Я ненавижу Север и дикарей, которые живут здесь в черной неграмотности и серости, думают, что мир существует только до тех пор, пока успели придумать их предки, а все, что за гранью их безумных сказок и легенд – это проказа и чума. Халларны для них – поветрие, затяжная болезнь, против которой у них нет иммунитета. Но вместо того, чтобы принять лекарство и покорно склонить головы, эти неграмотные люди продолжают бросаться на мечи. Они находят геройской смерть в бою с неравным противником. Не используют логику, потому что живут импульсами и порывами.
Император был прав – мы не подчиним Север, пока не начнем говорить на понятном им языке. Так мы придумали целую религию и кровавые жертвоприношения, так наши стальные птицы превратились в драконов, а медицина стала даром богов.
Чтобы заставить себя слушать, нужно сперва выучить своему языку.
Мы сделали с точностью до наоборот: перевели свою историю в плоскость понятных им явлений.
И теперь Эр собирает сделать следующий шаг: женить меня и Киллана, чтобы мы узнали повадки северян, влезли в их жизнь и расположили к себе. Война не может длиться вечно, потому что она истощает даже таких, как мы. А Север – это нескончаемый источник энергии, на котором сидят дикари и понятия не имеют, что топчут ногами собственное величие.
Как раз сейчас я лежу в ванной старого разбитого замка, под фундаментом которого целые залежи синалума, и вскоре они будут моими. С симпатичной тупой женой в придачу.
Я знаю о них все, что нужно: формально, мой будущий жирный родич не владел ни куском этой земли, потому что счастье свалилось ему в руки после смерти жены. Эти земли, все, что на них стоит и растет – принадлежат старшей. Той, которая как раз бормочет что-то за моей спиной.

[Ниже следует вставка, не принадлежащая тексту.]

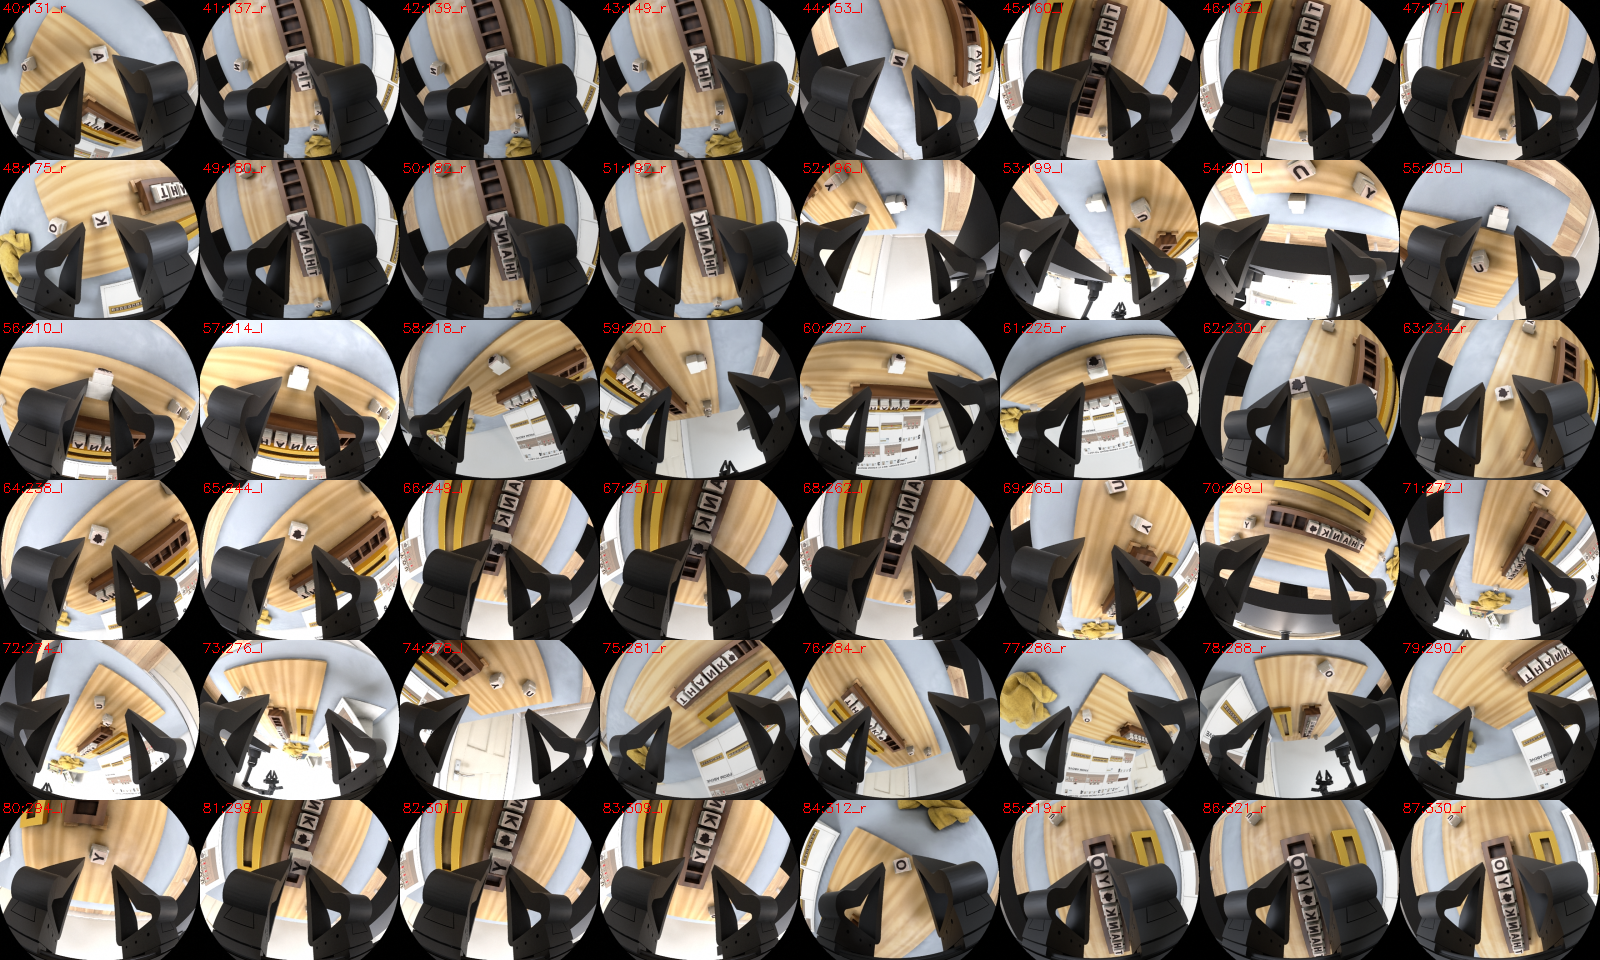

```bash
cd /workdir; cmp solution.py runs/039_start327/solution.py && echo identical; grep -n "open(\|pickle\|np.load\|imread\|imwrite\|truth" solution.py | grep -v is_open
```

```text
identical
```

Нужно было отдать ее жрице. Пусть бы подавилась. Я говорил Эру, что старуха слишком вжилась в роль и начала резать всех без разбору, но император считает ее бдение полезным кровопусканием, после которого «больной» будет скорее мертв, чем жив. Ему достаточно стольного количества людей, сколько сможет обрабатывать землю и вести непрерывную добычу синалума. И для этого у него, как у опытного хирурга, есть все необходимые инструменты: скальпель, пила и маленький молоточек с долотом, которым вышибают мозги раненым солдатам, чтобы бедолаги не мучились в агонии.
Нужно было отдать ее жрице – все-таки девица не только безобразна, но еще и скучна.
— Где твои родственники? – интересуюсь я, наслаждаясь теплой лаской воды. – Дяди, тетушки?
— Они все умерли, аэ’рим, - после небольших раздумий отвечает она.
Лжет. Ее дядя владеет обширными землями к западу отсюда, и его территории вплотную прилегают к моем будущим владениям. Это можно использовать. Даже нужно.